公務員2年目は、1年目の家計を整え直す好機です。貯金が増えなかったとしても、原因を「収入不足」と決めつける必要はありません。手取り、固定費、年間支出を数字で把握し、給与日に自動で残す仕組みを作ることが立て直しの近道です。
結論:最初に生活防衛資金を優先し、投資は家計に無理のない金額から始めましょう。
まず1年分の収支を振り返る
1年目は引っ越し、家具家電、通勤用品などの初期費用が重なります。まず過去3か月から12か月の明細を見て、次の3つに分けます。

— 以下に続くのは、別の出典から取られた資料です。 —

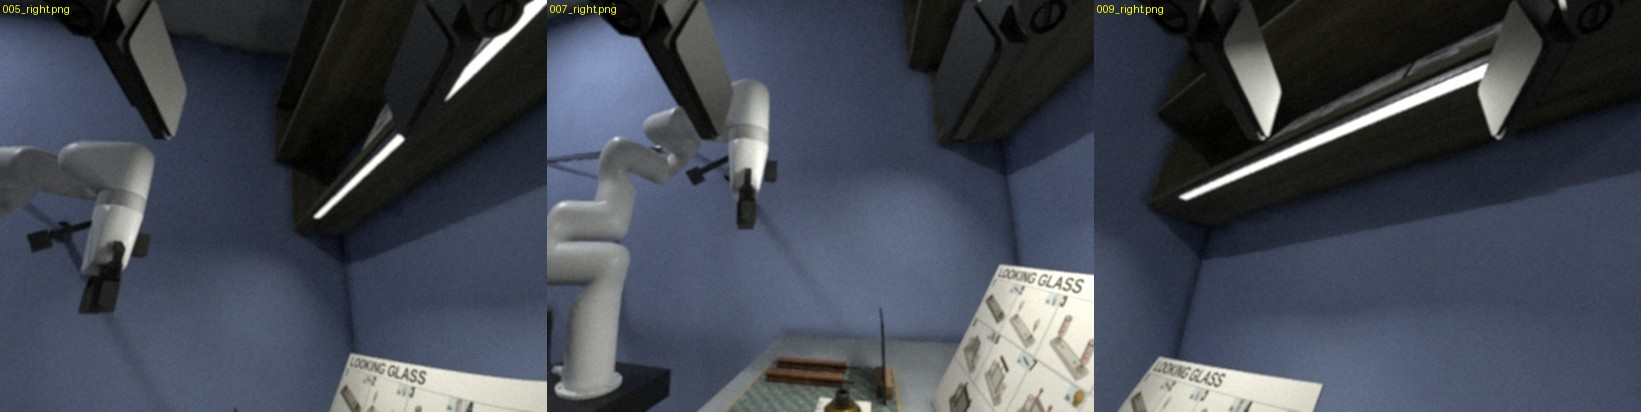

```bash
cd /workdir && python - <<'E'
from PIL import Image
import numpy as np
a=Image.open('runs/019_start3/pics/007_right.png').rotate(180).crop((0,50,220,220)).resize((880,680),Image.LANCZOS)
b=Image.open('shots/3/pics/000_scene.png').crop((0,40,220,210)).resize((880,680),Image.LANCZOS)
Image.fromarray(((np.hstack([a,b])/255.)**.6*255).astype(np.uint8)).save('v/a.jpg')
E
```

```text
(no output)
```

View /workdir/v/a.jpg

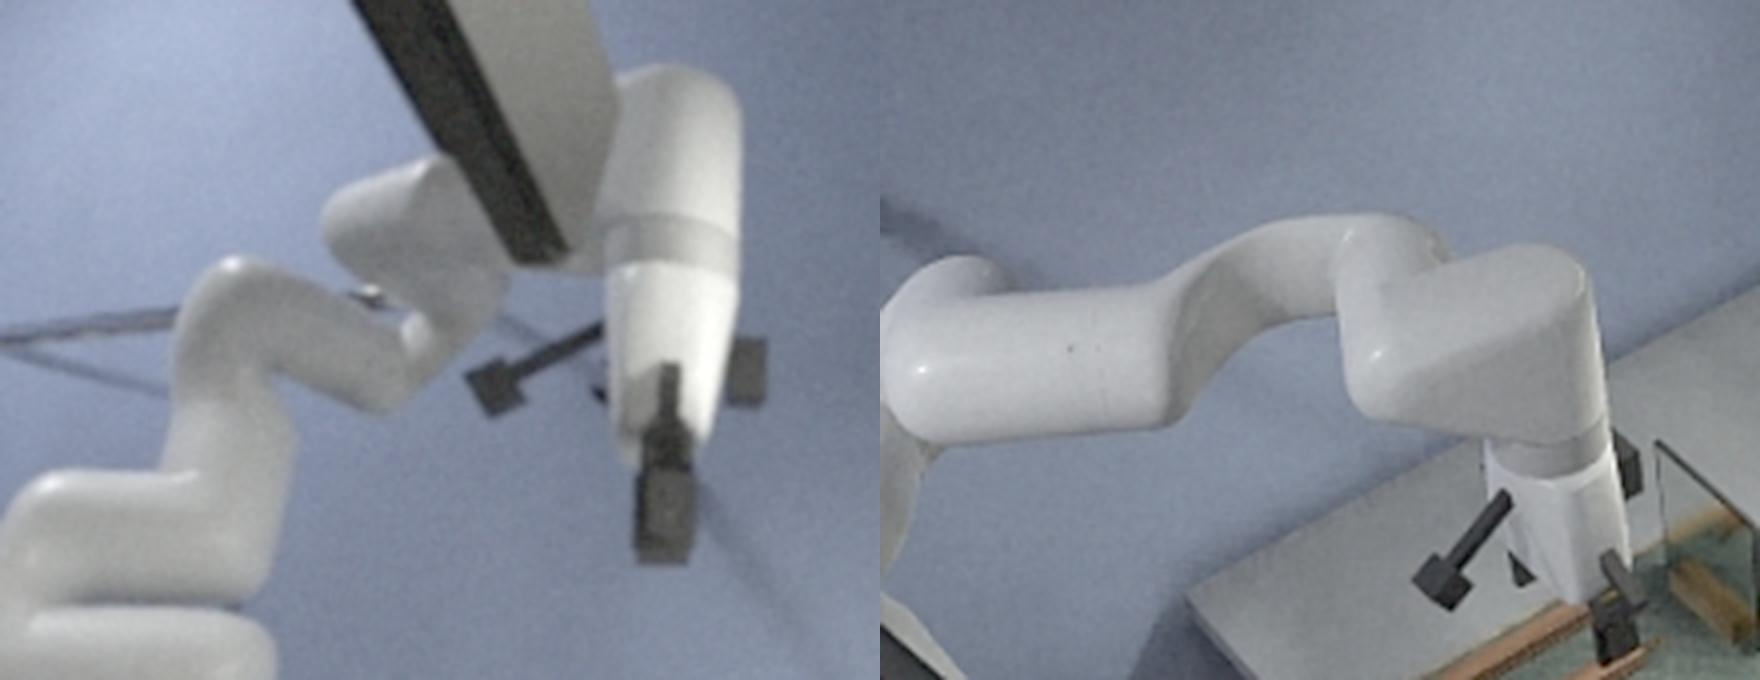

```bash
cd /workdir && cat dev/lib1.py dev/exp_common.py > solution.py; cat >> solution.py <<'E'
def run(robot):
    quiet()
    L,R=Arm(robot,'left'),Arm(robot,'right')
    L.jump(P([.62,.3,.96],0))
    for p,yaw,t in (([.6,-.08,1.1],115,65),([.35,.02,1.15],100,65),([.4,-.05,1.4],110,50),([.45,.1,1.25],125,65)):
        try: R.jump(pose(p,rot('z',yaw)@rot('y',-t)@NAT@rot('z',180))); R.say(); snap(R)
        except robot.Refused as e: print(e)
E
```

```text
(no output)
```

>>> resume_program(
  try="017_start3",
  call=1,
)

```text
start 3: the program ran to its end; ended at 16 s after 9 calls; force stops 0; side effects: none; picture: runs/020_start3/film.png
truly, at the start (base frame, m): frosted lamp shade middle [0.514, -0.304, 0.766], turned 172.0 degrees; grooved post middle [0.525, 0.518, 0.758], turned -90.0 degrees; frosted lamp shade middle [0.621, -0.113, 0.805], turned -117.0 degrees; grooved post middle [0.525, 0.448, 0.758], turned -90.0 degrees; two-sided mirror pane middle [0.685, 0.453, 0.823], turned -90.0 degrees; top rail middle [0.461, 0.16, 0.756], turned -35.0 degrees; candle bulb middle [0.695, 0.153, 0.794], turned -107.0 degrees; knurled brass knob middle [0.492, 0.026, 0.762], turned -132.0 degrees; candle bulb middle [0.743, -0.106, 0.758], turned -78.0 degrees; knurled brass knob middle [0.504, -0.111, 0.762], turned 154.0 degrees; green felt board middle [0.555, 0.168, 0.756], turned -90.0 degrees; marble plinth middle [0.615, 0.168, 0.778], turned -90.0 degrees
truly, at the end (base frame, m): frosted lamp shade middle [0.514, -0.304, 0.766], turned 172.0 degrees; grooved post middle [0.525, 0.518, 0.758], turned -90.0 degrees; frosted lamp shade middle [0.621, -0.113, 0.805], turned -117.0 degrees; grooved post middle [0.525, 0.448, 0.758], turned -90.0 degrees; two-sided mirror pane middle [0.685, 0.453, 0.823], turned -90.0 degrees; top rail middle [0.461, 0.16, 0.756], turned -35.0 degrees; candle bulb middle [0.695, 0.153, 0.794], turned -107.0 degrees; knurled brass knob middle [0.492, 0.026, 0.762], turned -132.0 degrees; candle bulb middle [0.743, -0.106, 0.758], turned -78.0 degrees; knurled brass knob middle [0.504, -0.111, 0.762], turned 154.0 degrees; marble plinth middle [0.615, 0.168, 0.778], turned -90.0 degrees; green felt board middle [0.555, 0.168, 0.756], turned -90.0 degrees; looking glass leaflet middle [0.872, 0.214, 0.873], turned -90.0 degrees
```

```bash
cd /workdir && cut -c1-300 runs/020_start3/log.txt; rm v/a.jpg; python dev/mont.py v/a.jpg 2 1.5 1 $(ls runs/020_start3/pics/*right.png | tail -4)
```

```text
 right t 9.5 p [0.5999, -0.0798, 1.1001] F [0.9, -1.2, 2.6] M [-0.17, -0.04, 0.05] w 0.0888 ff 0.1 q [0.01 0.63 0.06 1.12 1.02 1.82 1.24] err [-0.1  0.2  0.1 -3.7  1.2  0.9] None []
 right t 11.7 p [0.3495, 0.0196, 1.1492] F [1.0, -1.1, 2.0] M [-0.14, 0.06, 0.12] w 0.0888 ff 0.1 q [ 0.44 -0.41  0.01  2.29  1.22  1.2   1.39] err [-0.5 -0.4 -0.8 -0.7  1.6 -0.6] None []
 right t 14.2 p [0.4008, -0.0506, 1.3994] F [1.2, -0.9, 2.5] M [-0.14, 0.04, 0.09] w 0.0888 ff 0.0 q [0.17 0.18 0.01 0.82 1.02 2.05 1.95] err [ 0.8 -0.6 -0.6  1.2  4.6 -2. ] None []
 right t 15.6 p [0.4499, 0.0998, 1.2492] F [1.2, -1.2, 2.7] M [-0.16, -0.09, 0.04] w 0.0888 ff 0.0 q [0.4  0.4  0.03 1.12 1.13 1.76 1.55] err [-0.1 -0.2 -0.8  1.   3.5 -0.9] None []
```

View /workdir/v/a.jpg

- 毎月必ず出る固定費:家賃、通信費、保険料、サブスク
- 月ごとに変わる生活費:食費、日用品、交際費
- 年に数回の特別費:帰省、旅行、税金、更新料、家電の買い替え
支出割合に万能な正解はありません。住む地域や家族構成で必要額が変わるため、「他人の理想比率」ではなく、自分の実績から予算を作ります。
2年目は住民税に注意する
個人住民税は、原則として前年の所得をもとに計算されます。給与からの特別徴収は通常6月から翌年5月までです。そのため、2年目の6月以降に手取りが減ることがあります。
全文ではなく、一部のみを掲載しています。